4th Premier of Nunavut
- In office November 21, 2017 – June 14, 2018
- Commissioner: Nellie Kusugak
- Preceded by: Peter Taptuna
- Succeeded by: Joe Savikataaq

Member of the Legislative Assembly of Nunavut for Aggu
- In office October 28, 2013 – August 13, 2021
- Preceded by: district created
- Succeeded by: Joanna Quassa

11th Speaker of the Legislative Assembly of Nunavut
- In office February 26, 2020 – August 13, 2021
- Preceded by: Simeon Mikkungwak
- Succeeded by: Tony Akoak

Personal details
- Born: January 12, 1952 (age 74) Igloolik, Northwest Territories (now Nunavut)
- Party: non-partisan consensus government
- Relatives: Joanna Quassa (sister in-law)
- Occupation: Indigenous land claims negotiator, journalist and MLA in Nunavut

= Paul Quassa =

Canadian politician (born 1952)

Paul Aarulaaq Quassa (ᐹᓪ ᖁᐊᓴ; born January 12, 1952) is a Canadian politician who served as the fourth premier of Nunavut from November 2017 to June 2018. He served as a Member of the Legislative Assembly of Nunavut, representing Aggu from 2013 until 2021.

An Inuk, Quassa became involved in Inuit politics at the age of 20, and was one of the chief negotiators of the Nunavut Land Claims Agreement that created the modern territory of Nunavut.

== Early life ==
Quassa was born in Manitok, a hunting camp near Igloolik. Born in an igloo, he was raised for the first years of his life in what he described as "the Inuit traditional way of life", part of the last generation to do so. At the age of six, he was taken to a Canadian Indian residential school in Churchill, Manitoba.

== Land claims work ==
He returned to Igloolik in 1972 to work on land claims and served as president of the Tunngavik Federation of Nunavut in the early 1990s. He was one of the negotiators of, and a signatory of, the Nunavut Land Claims Agreement settlement that led to the establishment of Nunavut.
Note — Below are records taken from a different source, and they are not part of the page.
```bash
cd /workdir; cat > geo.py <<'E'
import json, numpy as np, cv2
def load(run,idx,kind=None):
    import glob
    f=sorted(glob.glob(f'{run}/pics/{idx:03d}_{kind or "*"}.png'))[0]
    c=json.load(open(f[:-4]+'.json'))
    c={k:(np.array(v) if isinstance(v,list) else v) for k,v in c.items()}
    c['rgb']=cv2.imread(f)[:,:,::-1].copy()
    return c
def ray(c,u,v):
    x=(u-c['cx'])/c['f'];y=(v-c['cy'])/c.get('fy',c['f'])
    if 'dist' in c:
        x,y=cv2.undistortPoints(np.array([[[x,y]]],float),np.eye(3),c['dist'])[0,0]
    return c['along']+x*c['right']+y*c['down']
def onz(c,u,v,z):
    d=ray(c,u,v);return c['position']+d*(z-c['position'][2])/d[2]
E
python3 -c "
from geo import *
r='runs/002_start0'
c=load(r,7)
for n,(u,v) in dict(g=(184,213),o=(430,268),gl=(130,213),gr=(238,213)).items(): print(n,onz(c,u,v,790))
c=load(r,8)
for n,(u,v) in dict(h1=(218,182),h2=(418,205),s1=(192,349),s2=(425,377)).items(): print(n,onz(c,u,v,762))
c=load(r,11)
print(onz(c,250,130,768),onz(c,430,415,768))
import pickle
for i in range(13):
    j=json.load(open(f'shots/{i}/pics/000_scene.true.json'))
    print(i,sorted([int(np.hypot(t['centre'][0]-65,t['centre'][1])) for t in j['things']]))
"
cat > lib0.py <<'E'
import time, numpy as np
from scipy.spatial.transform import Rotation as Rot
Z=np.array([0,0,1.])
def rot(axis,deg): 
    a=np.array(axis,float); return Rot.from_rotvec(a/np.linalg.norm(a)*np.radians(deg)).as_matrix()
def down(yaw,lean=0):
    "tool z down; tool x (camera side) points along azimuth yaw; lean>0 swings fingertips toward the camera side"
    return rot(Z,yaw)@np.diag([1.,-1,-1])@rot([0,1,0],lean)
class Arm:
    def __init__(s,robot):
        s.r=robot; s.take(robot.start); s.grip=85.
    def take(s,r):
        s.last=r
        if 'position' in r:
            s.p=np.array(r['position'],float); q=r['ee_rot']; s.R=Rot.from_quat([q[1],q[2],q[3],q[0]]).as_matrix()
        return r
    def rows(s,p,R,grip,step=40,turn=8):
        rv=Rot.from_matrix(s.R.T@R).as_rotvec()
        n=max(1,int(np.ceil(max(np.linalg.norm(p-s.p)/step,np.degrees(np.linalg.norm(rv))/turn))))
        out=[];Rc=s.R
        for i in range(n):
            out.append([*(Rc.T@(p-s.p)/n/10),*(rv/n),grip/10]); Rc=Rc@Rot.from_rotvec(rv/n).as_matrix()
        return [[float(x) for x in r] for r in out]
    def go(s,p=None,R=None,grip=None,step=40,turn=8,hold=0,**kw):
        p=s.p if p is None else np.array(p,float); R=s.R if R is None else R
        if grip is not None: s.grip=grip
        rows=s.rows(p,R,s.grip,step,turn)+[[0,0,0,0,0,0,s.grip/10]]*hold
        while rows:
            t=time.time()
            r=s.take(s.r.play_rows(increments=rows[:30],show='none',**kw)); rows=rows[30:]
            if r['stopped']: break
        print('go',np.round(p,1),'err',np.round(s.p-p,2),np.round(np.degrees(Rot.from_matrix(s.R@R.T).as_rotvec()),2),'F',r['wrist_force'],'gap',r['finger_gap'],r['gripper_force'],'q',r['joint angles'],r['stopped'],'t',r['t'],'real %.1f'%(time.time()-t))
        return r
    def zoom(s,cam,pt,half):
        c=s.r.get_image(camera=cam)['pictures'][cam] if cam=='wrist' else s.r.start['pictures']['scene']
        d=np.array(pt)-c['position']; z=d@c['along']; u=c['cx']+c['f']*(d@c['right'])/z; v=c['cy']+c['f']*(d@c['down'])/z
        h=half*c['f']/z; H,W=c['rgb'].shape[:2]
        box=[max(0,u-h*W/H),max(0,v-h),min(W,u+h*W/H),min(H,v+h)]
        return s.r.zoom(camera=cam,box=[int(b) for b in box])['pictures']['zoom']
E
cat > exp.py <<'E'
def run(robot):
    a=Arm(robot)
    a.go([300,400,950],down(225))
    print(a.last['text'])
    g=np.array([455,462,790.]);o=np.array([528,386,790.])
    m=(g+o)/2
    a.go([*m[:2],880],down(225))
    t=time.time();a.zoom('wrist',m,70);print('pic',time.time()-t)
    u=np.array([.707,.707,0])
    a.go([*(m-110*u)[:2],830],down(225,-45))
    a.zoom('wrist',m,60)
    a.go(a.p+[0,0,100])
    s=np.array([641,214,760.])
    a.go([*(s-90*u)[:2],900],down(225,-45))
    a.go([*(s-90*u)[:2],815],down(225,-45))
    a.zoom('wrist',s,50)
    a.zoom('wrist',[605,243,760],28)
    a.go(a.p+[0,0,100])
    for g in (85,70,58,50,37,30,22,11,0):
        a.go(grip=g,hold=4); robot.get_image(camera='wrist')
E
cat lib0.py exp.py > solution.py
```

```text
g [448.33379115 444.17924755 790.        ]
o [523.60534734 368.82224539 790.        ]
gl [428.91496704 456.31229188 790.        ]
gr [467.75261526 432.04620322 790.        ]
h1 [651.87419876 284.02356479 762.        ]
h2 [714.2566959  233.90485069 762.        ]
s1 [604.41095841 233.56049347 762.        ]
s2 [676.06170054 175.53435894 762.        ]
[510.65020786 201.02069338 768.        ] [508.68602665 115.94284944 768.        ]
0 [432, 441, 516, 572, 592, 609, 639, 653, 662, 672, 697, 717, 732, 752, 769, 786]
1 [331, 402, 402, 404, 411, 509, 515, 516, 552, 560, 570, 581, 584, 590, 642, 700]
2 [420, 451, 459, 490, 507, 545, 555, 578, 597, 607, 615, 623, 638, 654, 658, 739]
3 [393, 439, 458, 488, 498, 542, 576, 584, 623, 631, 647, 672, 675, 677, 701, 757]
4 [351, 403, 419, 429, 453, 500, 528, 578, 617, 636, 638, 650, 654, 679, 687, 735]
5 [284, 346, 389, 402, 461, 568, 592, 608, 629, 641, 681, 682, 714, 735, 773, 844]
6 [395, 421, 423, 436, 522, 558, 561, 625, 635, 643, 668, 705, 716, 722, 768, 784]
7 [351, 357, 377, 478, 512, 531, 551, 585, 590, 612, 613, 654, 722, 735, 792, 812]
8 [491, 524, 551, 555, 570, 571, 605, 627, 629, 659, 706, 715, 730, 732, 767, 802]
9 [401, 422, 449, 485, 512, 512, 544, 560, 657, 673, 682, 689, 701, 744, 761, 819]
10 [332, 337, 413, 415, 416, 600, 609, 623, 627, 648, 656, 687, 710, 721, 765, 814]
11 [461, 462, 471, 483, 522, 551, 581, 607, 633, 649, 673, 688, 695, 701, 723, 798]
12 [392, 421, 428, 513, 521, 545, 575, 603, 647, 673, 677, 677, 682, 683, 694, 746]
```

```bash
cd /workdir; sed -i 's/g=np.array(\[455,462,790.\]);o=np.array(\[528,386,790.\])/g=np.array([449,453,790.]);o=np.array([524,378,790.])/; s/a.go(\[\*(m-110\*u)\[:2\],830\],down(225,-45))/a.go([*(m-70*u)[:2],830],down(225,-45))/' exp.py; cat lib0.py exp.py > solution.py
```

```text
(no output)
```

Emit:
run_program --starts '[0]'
He was dropped from the presidency of TFN in 1992 following allegations of sexual assault against a woman, but received a discharge in court and was subsequently reinstated as president of the organization and the successor Nunavut Tunngavik Incorporated. Quassa also worked as a journalist with CBC North, the Inuit Broadcasting Corporation and Isuma Productions.

== Political career ==
First elected to the Legislative Assembly of Nunavut in the 2013 election, he represents the electoral district of Aggu. He served in the Executive Council of Nunavut as Minister of Education during the 4th Legislative Assembly of Nunavut. As Education Minister, he unsuccessfully attempted to introduce bilingual education in schools, in both English and Inuktitut.

He was reelected in the 2017 election, and was subsequently selected as premier at the Nunavut Leadership Forum under the territory's consensus government system.

=== Vote of no confidence ===
On June 14, 2018, he lost a non-confidence vote by 16–3, with two abstentions. The motion of no-confidence was tabled by MLA John Main, in response to what Main described as an "autocratic style" of leadership, and wider criticism by MLAs of the spending decisions made by Quassa's government.

Quassa was replaced as Premier by former deputy premier Joe Savikataaq.

On February 26, 2020, he was selected as the new Speaker of the Legislative Assembly of Nunavut following the resignation of Simeon Mikkungwak from the legislature the previous day. He did not seek re-election in 2021.